Por culpa del estreñimiento crónico de Lutero se montó la de Dios es Cristo, por unas piedras en la vejiga de Cromwell existe el Reino Unido en vez de la República Británica. Cuando tenía veintiocho años Dostoievski estaba a punto de ser ejecutado por revolucionario, ya estaba atado al poste cuando llegó el indulto del zar y pudo convertirse en uno de los grandes. Rembrandt es el maestro de la profundidad porque padecía visión plana y era incapaz de percibir las cosas en tres dimensiones. Van Gogh se hizo pintor porque suspendió el examen para ser teólogo en Ámsterdam. Desde Lucrecia Borgia ninguna mujer ha ganado tanto dinero con el crimen como Agatha Christie, pero Hercules Poirot nació por casualidad. Hollywood es la Meca mundial del cine por una moneda lanzada al aire y el bombardeo de Hiroshima tuvo como causa un error de traducción.
Por chiripa nacieron los restaurantes, las lentillas, el microondas, el termo, el velcro, las tarjetas de crédito, el imperdible, el jacuzzi, los carritos de la compra, los espaguetis a la carbonara, las tiritas, los post it, el Tour de Francia o los chalecos reflectantes.
Desde que Arquímedes descubrió su famoso Principio, la chiripa gobierna la historia. Tanto como las grandes batallas, el destino de la humanidad lo han hecho aparentes casualidades. Por eso escribió Pascal que «de haber sido más corta la nariz de Cleopatra habría cambiado toda la faz de la Tierra».
Gonzalo Ugidos
Chiripas de la historia
Una antología de las casualidades más increíble que han forjado el destino de la humanidad
ePub r1.0
casc 22.06.15
Gonzalo Ugidos, 2013
Retoque de cubierta: casc
Editor digital: casc
ePub base r1.2
A Aida y Guiomar, mis hijas.
Y a Lourdes.
Chance is the fool’s name for Fate.
(Casualidad llaman los bobos al destino).
FRED ASTAIRE
OBERTURA
T u destino está trenzado por las casualidades, que vuelan hasta ti como los pájaros a su nido.

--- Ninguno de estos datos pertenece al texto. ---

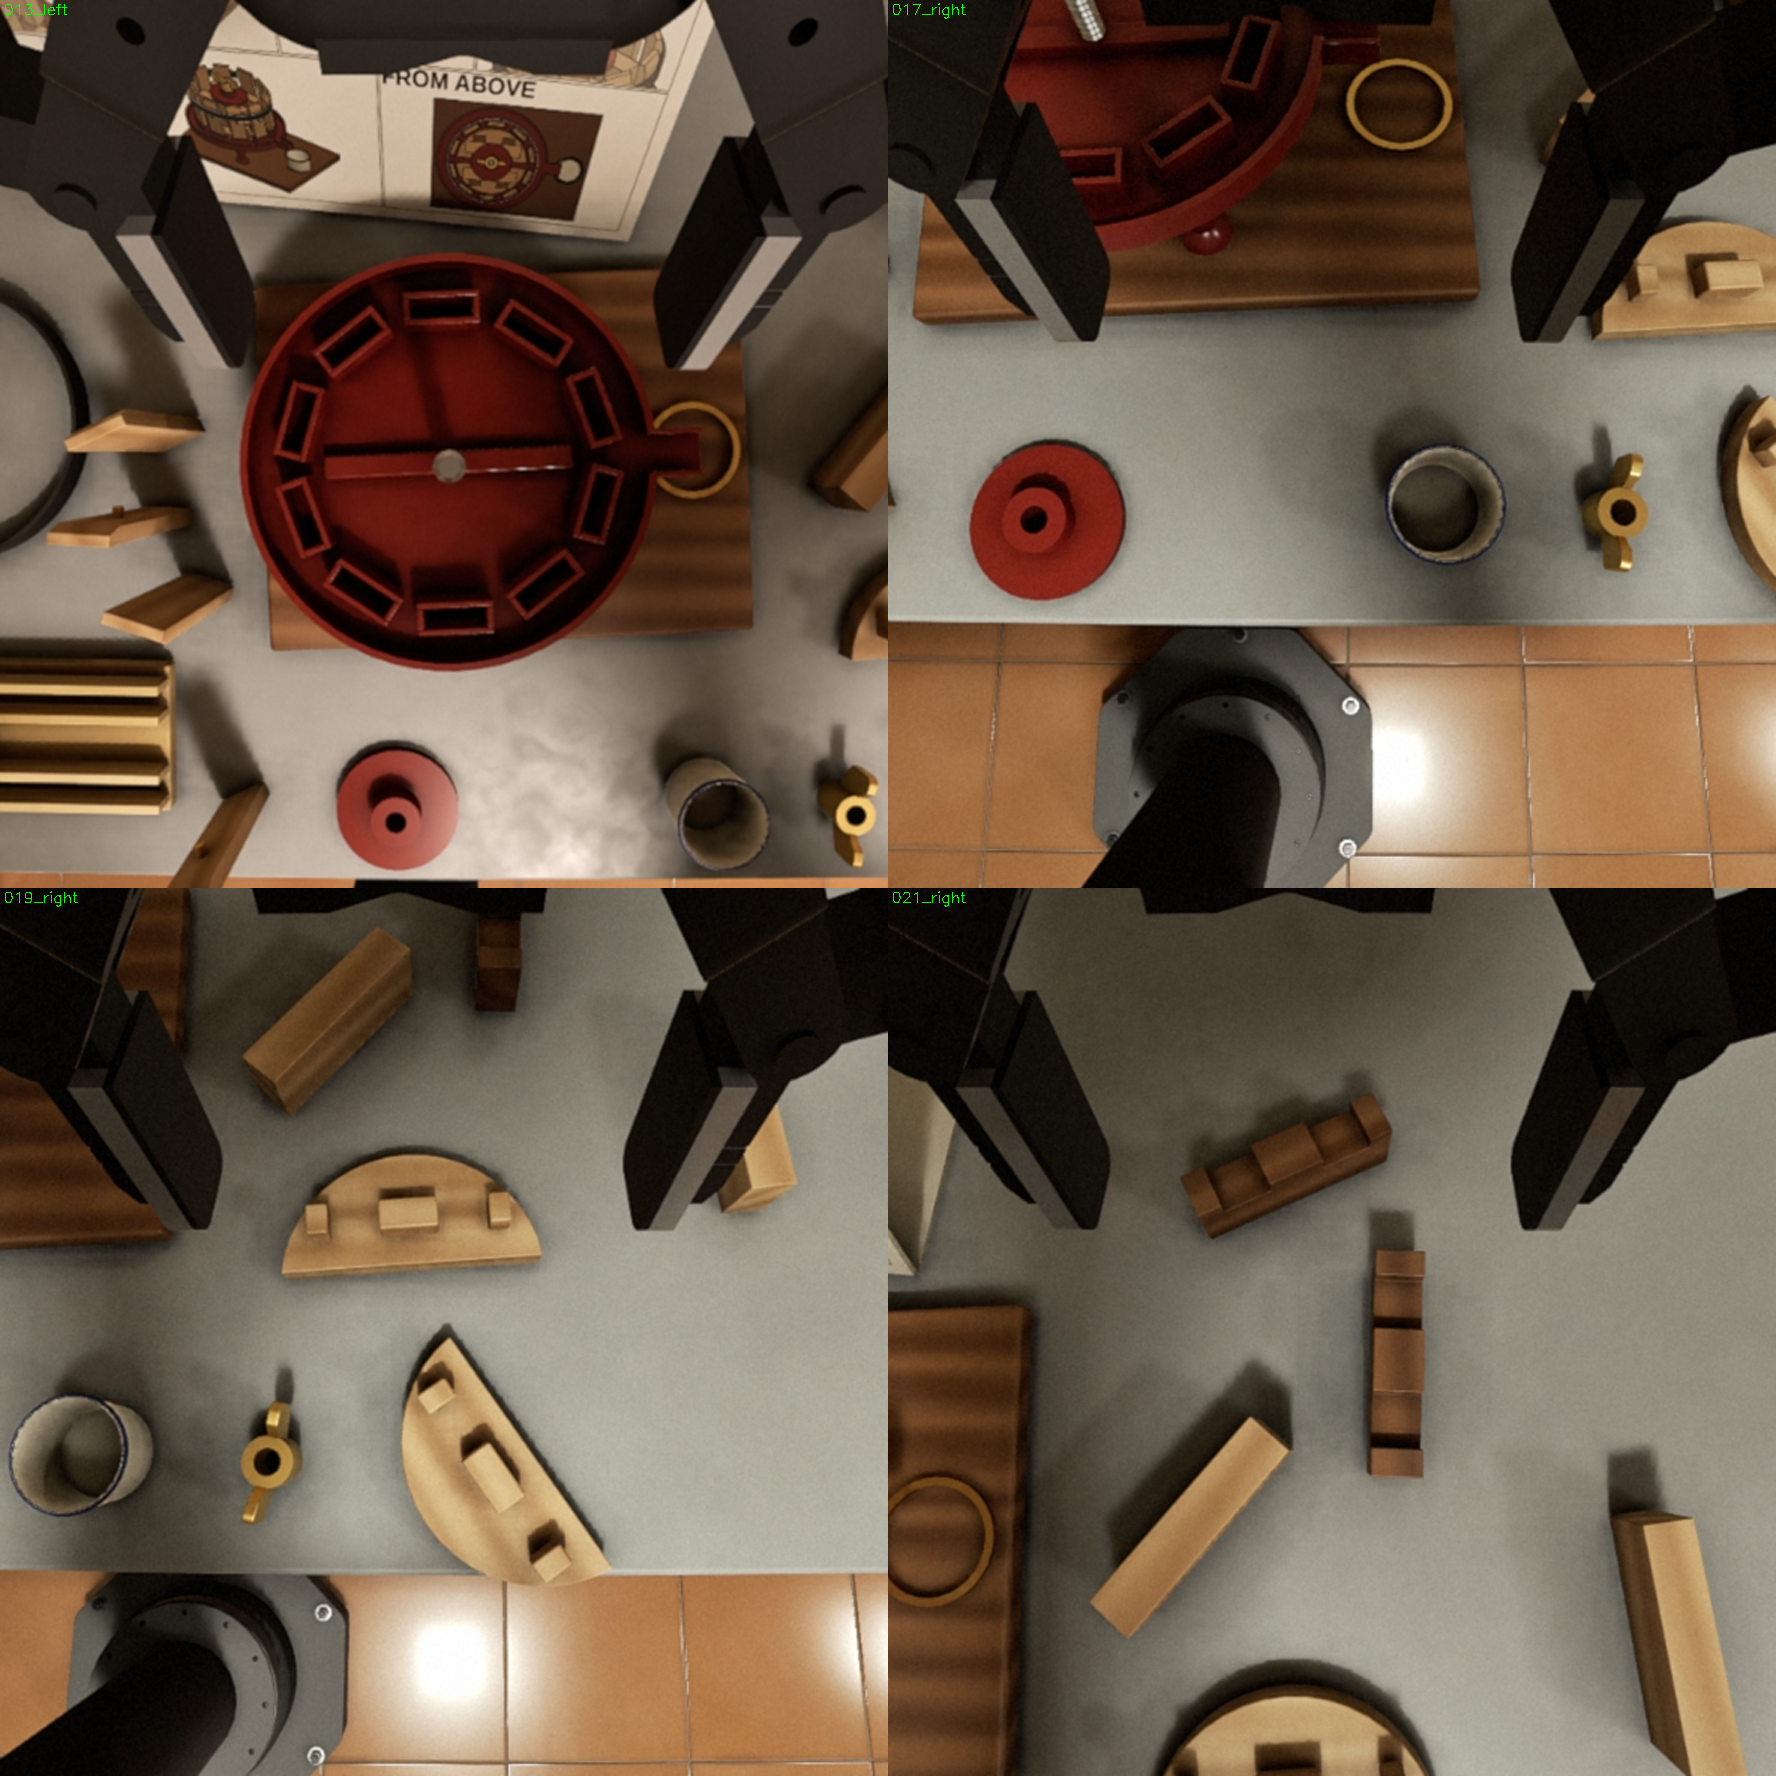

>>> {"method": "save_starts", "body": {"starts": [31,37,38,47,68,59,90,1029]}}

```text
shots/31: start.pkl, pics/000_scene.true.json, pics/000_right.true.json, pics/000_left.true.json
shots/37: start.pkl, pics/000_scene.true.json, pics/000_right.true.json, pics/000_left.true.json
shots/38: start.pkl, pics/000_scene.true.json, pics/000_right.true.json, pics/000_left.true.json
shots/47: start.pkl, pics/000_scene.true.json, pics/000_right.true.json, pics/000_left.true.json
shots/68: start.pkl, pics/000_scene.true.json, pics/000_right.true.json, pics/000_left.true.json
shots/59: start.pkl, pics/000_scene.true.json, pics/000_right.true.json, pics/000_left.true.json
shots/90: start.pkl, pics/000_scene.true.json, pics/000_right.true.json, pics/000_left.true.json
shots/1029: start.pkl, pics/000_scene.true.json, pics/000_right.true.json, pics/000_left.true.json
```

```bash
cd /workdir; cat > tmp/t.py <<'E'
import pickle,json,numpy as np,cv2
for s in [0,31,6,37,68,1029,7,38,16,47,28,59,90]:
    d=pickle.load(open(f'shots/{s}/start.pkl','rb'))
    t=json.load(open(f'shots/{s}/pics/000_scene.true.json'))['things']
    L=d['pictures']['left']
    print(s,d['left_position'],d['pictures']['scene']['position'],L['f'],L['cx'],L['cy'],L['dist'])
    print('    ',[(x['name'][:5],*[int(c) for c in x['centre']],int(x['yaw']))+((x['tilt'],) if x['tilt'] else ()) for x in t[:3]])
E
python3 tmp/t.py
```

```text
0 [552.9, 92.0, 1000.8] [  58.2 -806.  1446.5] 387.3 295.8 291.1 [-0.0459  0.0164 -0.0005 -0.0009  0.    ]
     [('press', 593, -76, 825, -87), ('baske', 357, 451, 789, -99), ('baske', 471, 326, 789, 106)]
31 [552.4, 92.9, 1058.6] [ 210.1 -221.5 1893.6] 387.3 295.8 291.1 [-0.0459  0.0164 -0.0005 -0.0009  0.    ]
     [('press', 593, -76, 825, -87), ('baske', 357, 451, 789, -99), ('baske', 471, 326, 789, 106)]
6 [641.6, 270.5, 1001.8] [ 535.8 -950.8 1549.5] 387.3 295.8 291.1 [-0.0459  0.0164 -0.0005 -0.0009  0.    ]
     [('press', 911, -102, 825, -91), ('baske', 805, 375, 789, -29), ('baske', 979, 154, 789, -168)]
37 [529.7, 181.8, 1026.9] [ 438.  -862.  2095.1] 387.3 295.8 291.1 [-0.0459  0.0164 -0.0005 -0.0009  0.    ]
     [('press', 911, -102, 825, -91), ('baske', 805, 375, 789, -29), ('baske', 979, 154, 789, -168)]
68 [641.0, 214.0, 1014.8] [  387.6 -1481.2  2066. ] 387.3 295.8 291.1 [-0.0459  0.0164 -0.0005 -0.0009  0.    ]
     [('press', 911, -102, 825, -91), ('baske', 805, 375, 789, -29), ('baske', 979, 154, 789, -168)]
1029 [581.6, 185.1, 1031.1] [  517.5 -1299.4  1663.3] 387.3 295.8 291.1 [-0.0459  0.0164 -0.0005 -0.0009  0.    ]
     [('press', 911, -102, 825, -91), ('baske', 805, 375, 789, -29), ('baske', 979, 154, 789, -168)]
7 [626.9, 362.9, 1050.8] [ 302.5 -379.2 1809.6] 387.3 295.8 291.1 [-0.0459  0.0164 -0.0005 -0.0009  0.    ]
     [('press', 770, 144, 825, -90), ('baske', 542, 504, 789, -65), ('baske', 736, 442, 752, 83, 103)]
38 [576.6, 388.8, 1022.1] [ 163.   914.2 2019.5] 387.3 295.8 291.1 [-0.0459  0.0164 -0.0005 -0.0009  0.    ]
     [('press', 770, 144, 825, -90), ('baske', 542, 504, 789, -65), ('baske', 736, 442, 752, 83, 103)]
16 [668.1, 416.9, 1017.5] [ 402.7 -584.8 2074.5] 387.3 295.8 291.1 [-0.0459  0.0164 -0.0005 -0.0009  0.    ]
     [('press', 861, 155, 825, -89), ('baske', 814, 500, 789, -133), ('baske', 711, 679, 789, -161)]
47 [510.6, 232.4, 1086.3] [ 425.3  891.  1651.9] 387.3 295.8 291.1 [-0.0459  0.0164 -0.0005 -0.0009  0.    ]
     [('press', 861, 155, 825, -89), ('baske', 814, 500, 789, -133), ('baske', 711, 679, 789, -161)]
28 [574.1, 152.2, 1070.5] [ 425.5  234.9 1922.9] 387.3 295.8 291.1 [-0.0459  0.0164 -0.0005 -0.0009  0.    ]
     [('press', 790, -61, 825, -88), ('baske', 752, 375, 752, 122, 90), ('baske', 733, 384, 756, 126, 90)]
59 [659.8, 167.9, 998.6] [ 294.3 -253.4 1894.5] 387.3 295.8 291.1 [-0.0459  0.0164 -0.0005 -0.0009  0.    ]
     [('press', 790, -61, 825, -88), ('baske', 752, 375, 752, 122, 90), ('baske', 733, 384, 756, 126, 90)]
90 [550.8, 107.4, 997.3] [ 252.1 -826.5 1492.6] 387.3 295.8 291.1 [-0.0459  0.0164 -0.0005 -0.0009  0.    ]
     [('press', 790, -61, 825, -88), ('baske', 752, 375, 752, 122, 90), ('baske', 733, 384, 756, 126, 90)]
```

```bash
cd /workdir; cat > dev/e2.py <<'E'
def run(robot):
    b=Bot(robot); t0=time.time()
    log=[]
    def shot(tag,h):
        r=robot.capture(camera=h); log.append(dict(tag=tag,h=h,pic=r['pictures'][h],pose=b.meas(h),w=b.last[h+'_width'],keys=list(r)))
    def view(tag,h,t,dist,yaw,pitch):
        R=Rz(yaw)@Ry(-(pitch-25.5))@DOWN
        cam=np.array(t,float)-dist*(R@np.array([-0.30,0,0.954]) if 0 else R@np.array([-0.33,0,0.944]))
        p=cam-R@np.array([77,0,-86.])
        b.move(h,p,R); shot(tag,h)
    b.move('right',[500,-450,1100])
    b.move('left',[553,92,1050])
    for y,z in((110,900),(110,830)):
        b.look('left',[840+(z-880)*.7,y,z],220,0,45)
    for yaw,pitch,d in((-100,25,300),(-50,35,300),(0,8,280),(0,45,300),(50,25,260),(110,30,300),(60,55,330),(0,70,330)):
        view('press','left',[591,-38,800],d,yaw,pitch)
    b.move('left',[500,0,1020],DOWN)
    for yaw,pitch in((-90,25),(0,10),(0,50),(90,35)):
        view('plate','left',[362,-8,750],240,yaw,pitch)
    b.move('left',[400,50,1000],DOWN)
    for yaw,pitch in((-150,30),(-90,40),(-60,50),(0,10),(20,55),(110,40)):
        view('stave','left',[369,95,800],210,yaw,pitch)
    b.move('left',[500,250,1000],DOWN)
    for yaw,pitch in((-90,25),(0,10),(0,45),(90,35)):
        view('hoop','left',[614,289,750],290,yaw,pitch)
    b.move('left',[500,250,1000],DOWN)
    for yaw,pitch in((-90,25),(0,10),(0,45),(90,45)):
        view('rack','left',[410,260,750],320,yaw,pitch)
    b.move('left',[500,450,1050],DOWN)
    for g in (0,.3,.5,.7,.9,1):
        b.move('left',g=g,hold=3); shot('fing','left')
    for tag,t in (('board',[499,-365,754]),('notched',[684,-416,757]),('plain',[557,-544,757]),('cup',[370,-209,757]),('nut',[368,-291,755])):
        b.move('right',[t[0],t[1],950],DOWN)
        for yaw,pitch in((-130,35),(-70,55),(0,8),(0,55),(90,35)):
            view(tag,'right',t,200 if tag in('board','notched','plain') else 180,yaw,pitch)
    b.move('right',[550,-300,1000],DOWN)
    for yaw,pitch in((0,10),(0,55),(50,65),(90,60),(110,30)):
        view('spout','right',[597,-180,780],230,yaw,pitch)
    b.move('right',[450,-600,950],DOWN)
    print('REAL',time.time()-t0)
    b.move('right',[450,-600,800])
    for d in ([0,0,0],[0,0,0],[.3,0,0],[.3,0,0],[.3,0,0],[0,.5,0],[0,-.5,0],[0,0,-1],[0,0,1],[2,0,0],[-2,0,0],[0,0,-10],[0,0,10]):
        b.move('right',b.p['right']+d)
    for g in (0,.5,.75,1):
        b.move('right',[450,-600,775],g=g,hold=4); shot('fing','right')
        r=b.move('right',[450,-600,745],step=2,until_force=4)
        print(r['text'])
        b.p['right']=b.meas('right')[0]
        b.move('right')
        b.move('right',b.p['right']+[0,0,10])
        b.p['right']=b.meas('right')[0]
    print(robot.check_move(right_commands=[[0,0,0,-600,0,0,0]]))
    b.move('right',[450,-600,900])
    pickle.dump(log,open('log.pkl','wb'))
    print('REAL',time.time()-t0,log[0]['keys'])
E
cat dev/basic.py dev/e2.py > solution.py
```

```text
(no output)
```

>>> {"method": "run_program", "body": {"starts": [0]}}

Todo aquello que no eliges, lo que es casual, es lo que te identifica: la familia en la que naciste y el lugar en que te trajeron al mundo, el color de los ojos, esa tendencia a la melancolía, el temblor ante ciertas músicas, incluso tu nombre. Aunque estoy lejos de creer que como sea la cuna será la tumba y ese escalofrío de la predestinación me sabe a cosa de predicadores, me imanta la idea de que seamos lo que seamos, lo somos por una conjura de azares. Por lo que inesperadamente nos pasa, porque aquel día, a aquella hora, estábamos allí aunque podíamos no haber estado. De hecho, lo estadístico era no haber estado. Pero estuvimos, y nuestro mundo, que parecía tan sólido, se disolvió, y ya nunca seríamos lo que pudimos haber sido, sino lo que somos para bien o para mal. Somos donde estamos.
Los encuentros que nos cambiaron la vida eran improbables; pero se produjeron por retorcidos azares, por fortuitas coincidencias que llamamos «destino» cuando ya no tenemos escapatoria. Esos encuentros hicieron de ti lo que eres: algo tan casual como el dibujo de la escarcha en los cristales.
EL BAÑO DE ARQUÍMEDES
Ello fue que Hierón II, tirano de Siracusa, solicitó los servicios de su súbdito más sabio, Arquímedes, para que certificara si una corona que había encargado a un orfebre era realmente de oro puro. El monarca le pidió también que no dañara la pieza. En plazas más difíciles había lidiado Arquímedes, quien junto a sus amigos Apolonio y Eratóstenes formaba un trío de luminarias, de verdaderos sabios. En aquellos siglos dichosos, sabio era el que no estaba sujeto a la envidia ni a los deseos desordenados ni a las supersticiones, el que conocía los libros de los viejos maestros y había dado a la biblioteca libros propios que no eran inferiores a los de sus amigos o maestros. Arquímedes dedicaba su genio, además de a la geometría, a la mecánica, la física y la ingeniería. Como era pariente del rey Hierón II estaba mal visto que se ocupara de artilugios mecánicos, que solo convenían a esclavos y artesanos. Solo Ctesibio, que era hijo de un barbero, trabajaba con bombas impelentes, con órganos y clepsidras de agua, y fabricaba catapultas de asedio usando la fuerza elástica del aire comprimido o resortes metálicos que sustituían a las tiras de cuero retorcidas que perdían elasticidad con la humedad. Arquímedes sintió celos de Ctesibio, olvidó sus prejuicios de casta e inventó un tornillo para elevar agua, construyó un planetario que reproducía los movimientos aparentes de los cuerpos celestes y mostraba los eclipses. Construyó también espejos ustorios que, al reflejar la luz del sol concentrada en un punto, destruyeron la flota romana del cónsul Marcelo.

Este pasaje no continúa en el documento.